Hole‐Transfer Dependence on Blend Morphology and Energy Level Alignment in Polymer: ITIC Photovoltaic Materials

Bulk‐heterojunction organic photovoltaic materials containing nonfullerene acceptors (NFAs) have seen remarkable advances in the past year, finally surpassing fullerenes in performance. Indeed, acceptors based on indacenodithiophene (IDT) have become synonymous with high power conversion efficiencies (PCEs). Nevertheless, NFAs have yet to achieve fill factors (FFs) comparable to those of the highest‐performing fullerene‐based materials. To address this seeming anomaly, this study examines a high efficiency IDT‐based acceptor, ITIC , paired with three donor polymers known to achieve high FFs with fullerenes, PTPD3T , PBTI3T , and PBTSA3T . Excellent PCEs up to 8.43% are achieved from PTPD3T:ITIC blends, reflecting good charge transport, optimal morphology, and efficient ITIC to PTPD3T hole‐transfer, as observed by femtosecond transient absorption spectroscopy.
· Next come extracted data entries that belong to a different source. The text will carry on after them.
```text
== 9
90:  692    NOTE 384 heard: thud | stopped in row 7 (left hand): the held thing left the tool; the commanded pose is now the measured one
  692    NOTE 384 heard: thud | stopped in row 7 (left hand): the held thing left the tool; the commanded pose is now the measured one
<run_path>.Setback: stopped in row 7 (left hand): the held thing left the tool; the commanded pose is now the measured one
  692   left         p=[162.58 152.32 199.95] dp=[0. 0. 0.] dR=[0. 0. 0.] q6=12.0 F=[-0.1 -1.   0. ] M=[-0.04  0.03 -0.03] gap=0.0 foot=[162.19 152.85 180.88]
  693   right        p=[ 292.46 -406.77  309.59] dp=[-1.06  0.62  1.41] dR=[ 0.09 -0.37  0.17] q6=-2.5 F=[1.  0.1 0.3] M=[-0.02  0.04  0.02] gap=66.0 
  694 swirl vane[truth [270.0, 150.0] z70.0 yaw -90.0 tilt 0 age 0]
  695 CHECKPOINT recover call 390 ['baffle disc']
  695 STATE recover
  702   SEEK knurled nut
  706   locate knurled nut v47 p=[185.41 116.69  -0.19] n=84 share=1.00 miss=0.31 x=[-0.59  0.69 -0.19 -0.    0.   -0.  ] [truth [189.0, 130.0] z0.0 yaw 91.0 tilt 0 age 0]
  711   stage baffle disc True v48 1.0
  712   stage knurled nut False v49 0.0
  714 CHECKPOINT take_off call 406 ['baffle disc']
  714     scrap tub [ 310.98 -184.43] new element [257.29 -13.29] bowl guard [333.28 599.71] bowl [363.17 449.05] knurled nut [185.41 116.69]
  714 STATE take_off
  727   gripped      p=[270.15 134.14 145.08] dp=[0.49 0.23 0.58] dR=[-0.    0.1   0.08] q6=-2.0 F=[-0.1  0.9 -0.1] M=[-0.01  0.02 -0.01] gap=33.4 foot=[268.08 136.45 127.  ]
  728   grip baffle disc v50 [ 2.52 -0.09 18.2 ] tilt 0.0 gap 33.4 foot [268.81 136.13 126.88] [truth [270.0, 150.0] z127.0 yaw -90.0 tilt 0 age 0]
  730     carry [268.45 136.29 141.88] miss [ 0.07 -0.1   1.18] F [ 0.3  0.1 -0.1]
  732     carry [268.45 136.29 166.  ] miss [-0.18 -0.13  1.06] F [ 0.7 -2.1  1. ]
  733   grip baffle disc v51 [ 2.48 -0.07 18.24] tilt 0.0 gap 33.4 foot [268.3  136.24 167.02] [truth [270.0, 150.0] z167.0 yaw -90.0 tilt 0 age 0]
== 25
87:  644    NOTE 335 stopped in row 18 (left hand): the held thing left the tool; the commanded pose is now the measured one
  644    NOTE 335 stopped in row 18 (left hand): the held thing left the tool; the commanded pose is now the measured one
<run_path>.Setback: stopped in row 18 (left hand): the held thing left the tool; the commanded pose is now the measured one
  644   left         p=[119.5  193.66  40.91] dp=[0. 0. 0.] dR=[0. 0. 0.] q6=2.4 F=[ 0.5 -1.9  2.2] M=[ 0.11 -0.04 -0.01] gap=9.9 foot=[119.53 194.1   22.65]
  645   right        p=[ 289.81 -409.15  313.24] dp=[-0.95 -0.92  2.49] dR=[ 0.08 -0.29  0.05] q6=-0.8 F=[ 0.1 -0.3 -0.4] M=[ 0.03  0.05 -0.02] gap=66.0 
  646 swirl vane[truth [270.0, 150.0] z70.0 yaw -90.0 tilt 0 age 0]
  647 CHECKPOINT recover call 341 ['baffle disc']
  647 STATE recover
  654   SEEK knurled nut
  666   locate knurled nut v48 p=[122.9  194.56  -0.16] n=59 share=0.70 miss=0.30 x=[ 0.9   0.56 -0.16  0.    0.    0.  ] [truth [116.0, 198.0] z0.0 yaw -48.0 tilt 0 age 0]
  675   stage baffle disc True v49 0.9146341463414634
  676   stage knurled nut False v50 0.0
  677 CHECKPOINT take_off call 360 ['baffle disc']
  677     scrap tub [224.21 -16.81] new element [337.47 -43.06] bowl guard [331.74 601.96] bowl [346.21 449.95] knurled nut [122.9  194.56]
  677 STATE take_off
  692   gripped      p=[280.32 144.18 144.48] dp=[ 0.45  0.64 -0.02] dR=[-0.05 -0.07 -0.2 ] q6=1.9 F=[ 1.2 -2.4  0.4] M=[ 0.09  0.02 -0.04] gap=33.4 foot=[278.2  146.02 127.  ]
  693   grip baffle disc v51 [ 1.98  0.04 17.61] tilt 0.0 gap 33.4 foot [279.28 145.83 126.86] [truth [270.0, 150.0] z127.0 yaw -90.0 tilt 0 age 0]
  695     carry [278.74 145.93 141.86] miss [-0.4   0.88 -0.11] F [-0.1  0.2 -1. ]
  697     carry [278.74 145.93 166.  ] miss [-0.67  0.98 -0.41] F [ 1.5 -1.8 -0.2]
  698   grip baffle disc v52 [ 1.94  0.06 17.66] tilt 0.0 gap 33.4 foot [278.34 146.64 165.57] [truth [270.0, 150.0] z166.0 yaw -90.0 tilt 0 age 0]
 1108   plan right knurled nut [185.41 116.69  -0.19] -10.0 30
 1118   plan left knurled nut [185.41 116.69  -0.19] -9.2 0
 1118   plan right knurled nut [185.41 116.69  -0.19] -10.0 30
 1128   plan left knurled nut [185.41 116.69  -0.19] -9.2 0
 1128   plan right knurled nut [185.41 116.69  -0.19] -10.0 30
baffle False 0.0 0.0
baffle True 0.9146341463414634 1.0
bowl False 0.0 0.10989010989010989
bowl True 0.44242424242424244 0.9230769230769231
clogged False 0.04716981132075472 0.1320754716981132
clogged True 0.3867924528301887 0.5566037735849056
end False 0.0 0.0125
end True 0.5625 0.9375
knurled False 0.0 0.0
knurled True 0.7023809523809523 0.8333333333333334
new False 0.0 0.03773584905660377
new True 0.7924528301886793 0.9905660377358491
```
Hole‐transfer is observed from ITIC to PBTI3T and PBTSA3T , but less efficiently, reflecting measurably inferior morphology and nonoptimal energy level alignment, resulting in PCEs of 5.34% and 4.65%, respectively. This work demonstrates the importance of proper morphology and kinetics of ITIC → donor polymer hole‐transfer in boosting the performance of polymer: ITIC photovoltaic bulk heterojunction blends.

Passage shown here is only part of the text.